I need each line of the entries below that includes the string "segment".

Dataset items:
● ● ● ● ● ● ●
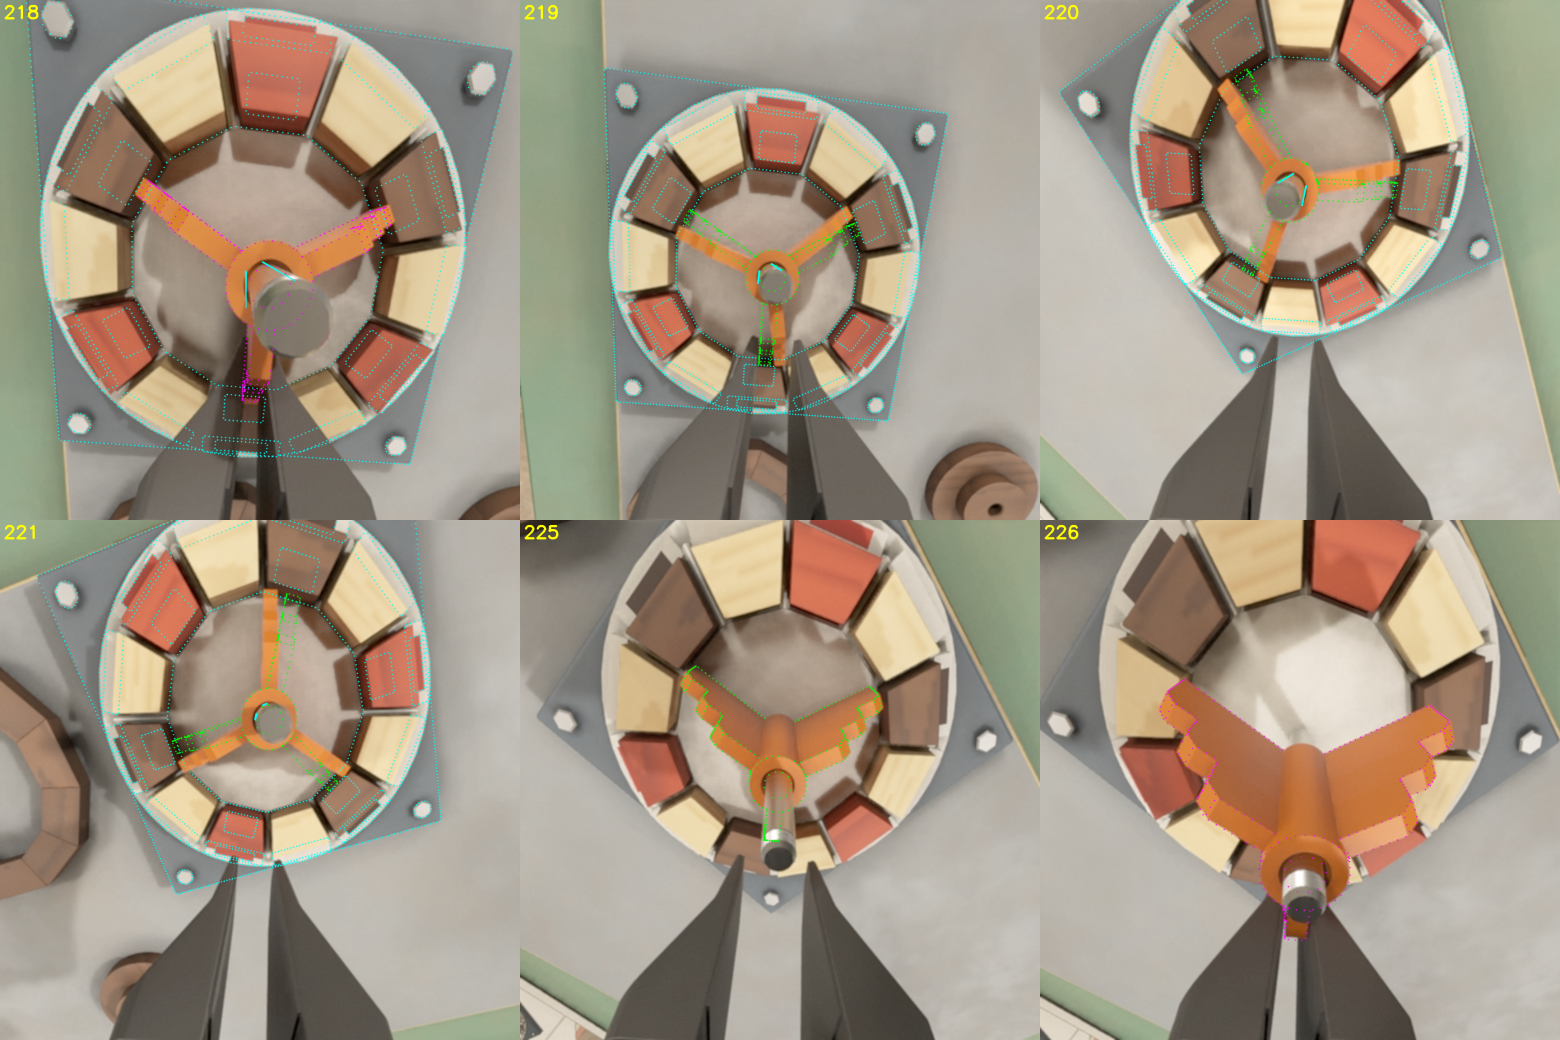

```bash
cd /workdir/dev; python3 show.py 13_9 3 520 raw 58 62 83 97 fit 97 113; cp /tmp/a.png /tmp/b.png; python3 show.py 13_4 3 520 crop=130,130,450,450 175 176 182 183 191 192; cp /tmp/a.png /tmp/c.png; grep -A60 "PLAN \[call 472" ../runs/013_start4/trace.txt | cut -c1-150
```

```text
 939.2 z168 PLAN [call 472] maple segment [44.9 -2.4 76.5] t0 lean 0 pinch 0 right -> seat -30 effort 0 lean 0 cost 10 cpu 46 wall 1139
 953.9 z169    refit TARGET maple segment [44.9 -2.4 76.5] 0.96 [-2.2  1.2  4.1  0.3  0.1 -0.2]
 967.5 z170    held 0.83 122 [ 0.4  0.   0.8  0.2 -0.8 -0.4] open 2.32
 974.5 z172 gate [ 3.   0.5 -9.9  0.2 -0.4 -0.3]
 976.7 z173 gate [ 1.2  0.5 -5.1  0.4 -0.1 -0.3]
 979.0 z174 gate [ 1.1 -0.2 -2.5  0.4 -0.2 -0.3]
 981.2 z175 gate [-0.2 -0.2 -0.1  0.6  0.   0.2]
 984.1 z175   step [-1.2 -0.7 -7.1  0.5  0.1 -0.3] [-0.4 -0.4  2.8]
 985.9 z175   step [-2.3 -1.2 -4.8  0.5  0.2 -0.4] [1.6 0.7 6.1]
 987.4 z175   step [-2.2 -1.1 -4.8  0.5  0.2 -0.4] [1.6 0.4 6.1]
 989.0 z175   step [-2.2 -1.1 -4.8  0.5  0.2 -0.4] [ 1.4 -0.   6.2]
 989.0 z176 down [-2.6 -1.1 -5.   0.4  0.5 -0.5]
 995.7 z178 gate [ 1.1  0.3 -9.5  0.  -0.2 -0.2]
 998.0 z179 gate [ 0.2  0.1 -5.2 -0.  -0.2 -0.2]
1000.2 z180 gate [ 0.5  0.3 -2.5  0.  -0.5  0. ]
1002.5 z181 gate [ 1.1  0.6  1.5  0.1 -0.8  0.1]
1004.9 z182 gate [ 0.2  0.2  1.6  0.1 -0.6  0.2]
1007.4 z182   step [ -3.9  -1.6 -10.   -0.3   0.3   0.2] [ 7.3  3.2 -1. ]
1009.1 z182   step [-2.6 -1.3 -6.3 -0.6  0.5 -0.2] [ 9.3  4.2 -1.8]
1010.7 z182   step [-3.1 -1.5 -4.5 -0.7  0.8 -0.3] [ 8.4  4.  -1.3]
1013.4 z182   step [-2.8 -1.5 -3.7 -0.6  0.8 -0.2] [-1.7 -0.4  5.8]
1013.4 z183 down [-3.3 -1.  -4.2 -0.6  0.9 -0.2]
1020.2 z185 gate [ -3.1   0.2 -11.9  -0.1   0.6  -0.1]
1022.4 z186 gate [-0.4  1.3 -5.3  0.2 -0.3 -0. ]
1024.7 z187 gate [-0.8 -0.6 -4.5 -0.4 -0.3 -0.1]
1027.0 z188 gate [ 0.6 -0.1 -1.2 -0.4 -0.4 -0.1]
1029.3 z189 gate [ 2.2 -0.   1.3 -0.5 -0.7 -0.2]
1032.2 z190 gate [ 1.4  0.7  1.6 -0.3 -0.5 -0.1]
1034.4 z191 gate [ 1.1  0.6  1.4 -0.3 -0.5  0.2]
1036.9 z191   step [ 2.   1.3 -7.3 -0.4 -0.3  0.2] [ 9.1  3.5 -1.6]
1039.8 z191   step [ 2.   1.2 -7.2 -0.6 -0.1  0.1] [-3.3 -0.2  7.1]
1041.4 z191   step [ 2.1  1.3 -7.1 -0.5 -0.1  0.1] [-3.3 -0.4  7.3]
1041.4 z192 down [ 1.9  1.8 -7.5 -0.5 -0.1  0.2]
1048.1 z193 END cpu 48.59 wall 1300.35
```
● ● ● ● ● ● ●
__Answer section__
 939.2 z168 PLAN [call 472] maple segment [44.9 -2.4 76.5] t0 lean 0 pinch 0 right -> seat -30 effort 0 lean 0 cost 10 cpu 46 wall 1139
 953.9 z169    refit TARGET maple segment [44.9 -2.4 76.5] 0.96 [-2.2  1.2  4.1  0.3  0.1 -0.2]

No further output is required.